Было без малого четыре часа утра. Она немного забылась, но сон ее был беспокоен, он был как бы продолжением сна Джо, и она отшатывалась в страхе от угрожавших ей лиц деревьев, а потом увидела, что все эти лица имеют сходство с теми людьми, которые побывали здесь у нее со вчерашнего дня, с Поттером и с Элис, с Дэвидом Колтом, со священником и с другими тоже, с теми, с кем ей еще предстояло встретиться, – с Дорой и Артуром Брайсами и односельчанами. Ей казалось, что сон этот длился целую вечность, но, когда она проснулась, было только начало шестого. Она села на кровати, ожидая, когда кошмар мало-помалу развеется и в голове у нее просветлеет, мысли очистятся, отступят все эти лица, воспоминания, страхи. Она следила, как стрелки часов приближаются к половине шестого, к шести, затем к семи часам, и тут в комнату тихонько вошел Джо.

Наступил четверг. Еще один, всего лишь один день и одна ночь, еще одна крошечная частица драгоценного времени, подобная капельке воды, повисшей на краю крана и готовой упасть и разлететься брызгами.

В кухне Джо растопил плиту и поставил на огонь чайник. Доносившиеся оттуда звуки успокаивали ее.

Только что пробило пять часов. Занимался новый день. Рут умылась под краном на кухне, и холодная как лед вода обожгла ей кожу.

В этот час – между угасанием лунного-света и первыми проблесками зари все вокруг показалось ей странно нереальным, и сама она казалась себе невесомой, словно во сне. Но высокая трава по краям тропинки, похожая на мокрые перья, щекотала ей ступни, и мир все так же был вполне реален.

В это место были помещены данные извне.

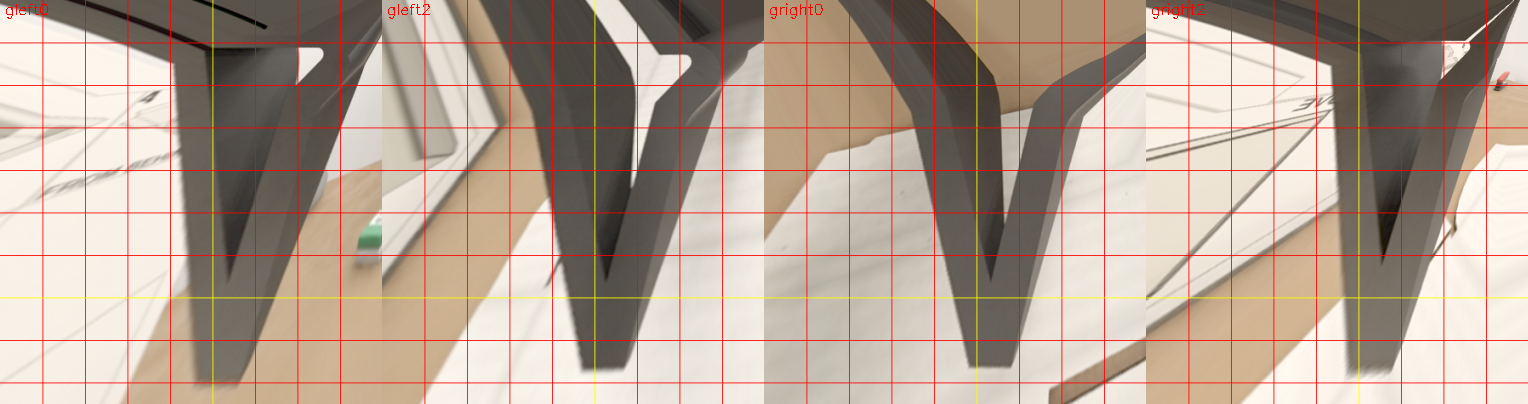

Тропинка вывела ее на прогалину между берез, которая примерно с милю полого поднималась вверх. Всю ночь население леса пряталось по норам и гнездам, но, когда Рут подошла к ограде поля, первые пичужки уже совершали сюда свои пробные налеты.

Небо светлело, и она увидела туман, лежавший на лугу и на опушке леса и похожий на мягкие сероватые клубки шерсти. Трава под ее ногами пахла свежо и сочно, и от тумана, когда она ступила в полосу его, тоже исходил своеобразный сырой запах.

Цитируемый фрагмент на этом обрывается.